Il “piano per Roma” presentato dal ministro Corrado Clini prevede il ripristino della legalità nell’ambito del trattamento dei rifiuti, in ottemperanza alle direttive europee e alle leggi italiane: cinquanta per cento di raccolta differen
ziata entro il 2014 (rispetto all’attuale misero venticinque per cento), il recupero di materia ed energia, l’uso delle discariche come soluzione residuale per la quota di rifiuti non recuperabili completare il sistema di impianti di TMB (trattamento meccanico-biologico) e degli impianti per la valorizzazione energetica dei rifiuti.Il “piano per Roma” è stato sinora l’unico vero punto d’accordo fra la regione del Lazio, la provincia e il comune di Roma. Esso individua una graduatoria dei siti in cui realizzare la discarica “provvisoria” che per due o tre anni dovrebbe sostituire Malagrotta. L’elenco dei siti si basa, malauguratamente, su quello predisposto dalla Regione e già bocciato dalla Commissione Commissione parlamentare sulle attività illecite connesse al ciclo dei rifiuti, che lo considera “inadeguato, perché doveva essere frutto di un’attività istruttoria sul campo”.
Il piano di Clini aggiunge, ai siti a suo tempo individuati dalle regioni, quello di Monte Carnevale: un sito militare posto sopra uno strato di argilla di 100 metri ed attiguo alla Valle del Galeria, il territorio già massacrato dalla criminale discarica di Malagrotta.
Gli enti locali si oppongono ed inizia un tragicomico gioco dell’oca che dapprima si ferma a Corcolle, a due passi da Villa Adriana: le proteste internazionali e le minacce dell’Unesco inducono l’allora commissario ai rifiuti Giuseppe Pecoraro a desistere e a presentare le dimissioni.

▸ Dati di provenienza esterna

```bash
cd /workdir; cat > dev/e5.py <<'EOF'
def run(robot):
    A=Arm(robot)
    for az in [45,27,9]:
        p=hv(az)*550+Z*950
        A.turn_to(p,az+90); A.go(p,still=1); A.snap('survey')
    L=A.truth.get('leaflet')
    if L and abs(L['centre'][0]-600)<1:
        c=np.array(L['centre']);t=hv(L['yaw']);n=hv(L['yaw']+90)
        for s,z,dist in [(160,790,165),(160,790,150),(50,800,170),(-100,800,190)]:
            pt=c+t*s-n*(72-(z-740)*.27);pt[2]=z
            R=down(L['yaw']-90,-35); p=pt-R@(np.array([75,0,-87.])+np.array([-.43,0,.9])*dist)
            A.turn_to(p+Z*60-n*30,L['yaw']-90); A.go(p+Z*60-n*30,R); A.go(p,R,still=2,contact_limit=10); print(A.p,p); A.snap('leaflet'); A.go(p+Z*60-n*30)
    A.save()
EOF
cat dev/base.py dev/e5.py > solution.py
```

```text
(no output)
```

Ma la politica non si sogna nemmeno di fare il suo mestiere e viene nominato un nuovo commissario: il prefetto Goffredo Sottile, che punta su Pian dell’Olmo, un sito già scartato anni prima dalla stessa Regione, poi misteriosamente ricomparso sotto gli auspici dell’onnipresente Manlio Cerroni, il patron della Colari (Consorzio Laziale dei Rifiuti) che da decenni gestisce la discarica di Malagrotta e lo smaltimento dei rifiuti nella Capitale. La protesta nonviolenta dei cittadini di Riano (comune distante poche centinaia di metri da Pian dell’Olmo) e della valle Tiberina si realizza con l’occupazione pacifica della località in cui dovrebbe sorgere la discarica. Un’altra volta, si deve fare dietrofront: la cava di Pian dell’Olmo è troppo piccola e necessiterebbe di opere di adeguamento costosissime quanto di dubbia efficacia.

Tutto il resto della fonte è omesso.